What you just can't unsee...
Note: This article is based on the first comprehensive national perspective on learning pods published by the Center for Reinventing Public Education. We thank them for bringing a spotlight to this segment.
For decades, American families have relied on their neighborhood school. They pick where to live based on this school and organize just about every aspect of their lives around its schedule. However, even though this model hasn’t always served these families well, it has been all that most of them could afford or access.
Enter the pandemic. Faced with a major disruption to this institution, millions of parents came together to invent an entirely new way to learn. We now know this invention as ‘learning pods’ where 6-10 students of similar age come together under the supervision of an adult (usually an educator) to work on academics and other activities. The hope was that this would be a way to keep their kids learning during the pandemic, provide social interaction, and give parents a break.
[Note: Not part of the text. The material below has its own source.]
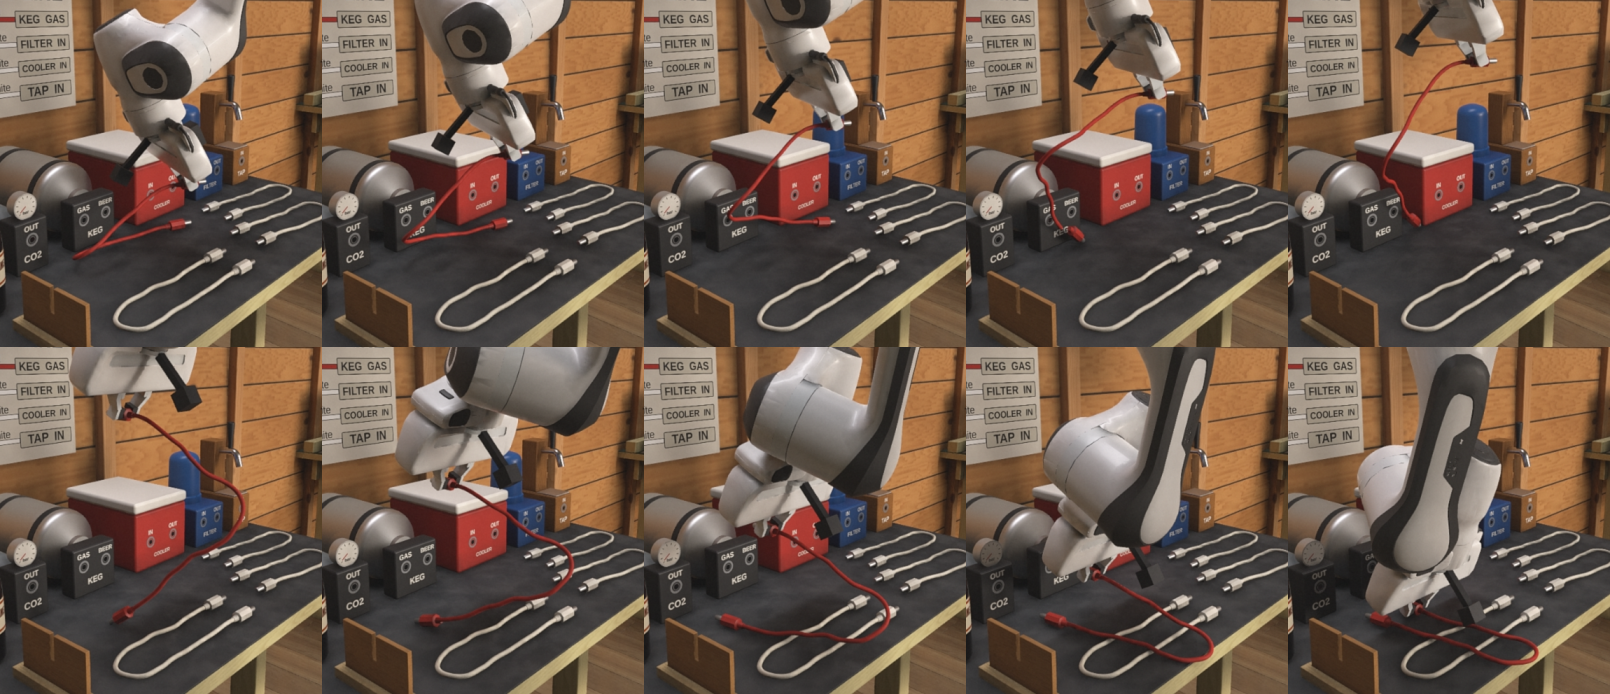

More than 40% of these parents (representing 1M+ students) want to find a way to stick with their learning pods. When they had the opportunity to redefine what school meant for them, they chose to make it personalized, joyful, and deeply relationship-driven. For the sector as a whole, it’s a clarion call that parents want a departure from the antiquated education model of yesterday.
As we ease out of the pandemic, these parents have seen things they just can’t unsee. How we choose to respond will shape schooling for decades to come.
The Parent Perspective
Even before the pandemic, parents felt concerned about their children’s education, specifically the need for personalized academic support and the lack of positive socialization (i.e., significant rise in isolation and bullying). They also felt that the traditional school model did not work well for working parents. In fact, parents in so-called “free” public schools were already paying out-of-pocket for after-school support, tutors, or childcare.
When the pandemic started, it only heightened parents’ awareness of these concerns. Millions of these parents took matters into their own hands and formed learning pods with other families. And, 60% of the families who participated in a pod found it to be better than their child’s school experience before the pandemic. They felt known, valued, engaged, and happier overall.
For children, pods became a force for restoration. Rather than being told they were failing, pods became the place they were given the tools to help them recover. Pods also provided an intimate setting to develop social awareness and the ability to get along with others.
Eighty-five percent of families who felt that their instructor personalized their child’s experience thought the pod was better than pre-pandemic schooling. No other education innovation even comes close!
The Instructor Perspective
Millions of educators jumped at the opportunity to run their own learning pod, where they would have the flexibility, power, and time to support students the way they thought best. Academically, pod instructors can more nimbly respond to student needs. When they see a knowledge gap, they have the time and space to try multiple instructional strategies until one works. There are also very few places for knowledge gaps to hide. If a student is struggling, the pod instructor sees it as clear as day.
Pods also allow instructors to tap their own interests to support students in new ways. Pod instructors passionate about cooking can make math and science feel more applicable. Instructors who fancy themselves amateur historians make dry course content come to life with enactments or museum trips. In turn, students reflect that excitement with their own engagement, unlike any seen when students are told to sit in a classroom and listen to a lecture.
The Future of Pods
More than 40% of learning pod families want to continue post-pandemic. They want educators with greater teaching experience, fewer logistical hurdles to organizing pods, and more “normal” social experiences. To be clear, pods aren’t for everyone. However, for many millions of students, pods can be seen as joyful, personal, and flexible learning environments where students do their best work, make deep and meaningful friendships, and build the skills to be good citizens.
The biggest key to success for this movement is to move pods from being isolated islands to members of a national network that provides professional management support, instructor professional development, and access to other supports for parents and students.
Having a national network recruiting families across socio-economic demographics also helps avoid the homogeneity that a lot of self-organized pods face. As these networks scale, they will also become more affordable and accessible to more parents (e.g., KaiPod memberships average $150 a week, as opposed to $306 a week when parents self-organize).
A New Learning Model
In all consumer industries, it’s instructive to look at how consumers behave when they take control. Education is no different. When parents were given the opportunity, millions of them chose to build an education model that prioritized personalization, joy, and relationships.
At KaiPod Learning, we are proud to be building a model that’s designed for the needs of families, students, and educators. As we grow, we hope to influence more families that hybrid learning environments can be more personal, more flexible, and more joyful. Eventually, bricks-and-mortar schools will start to challenge their long-held assumptions about the role of a teacher, the role of their school buildings, and how to involve parents and students in their design.
Note: We thank the Center for Reinventing Public Education for publishing one of the first comprehensive national views on learning pods and the impact they are having on the education landscape.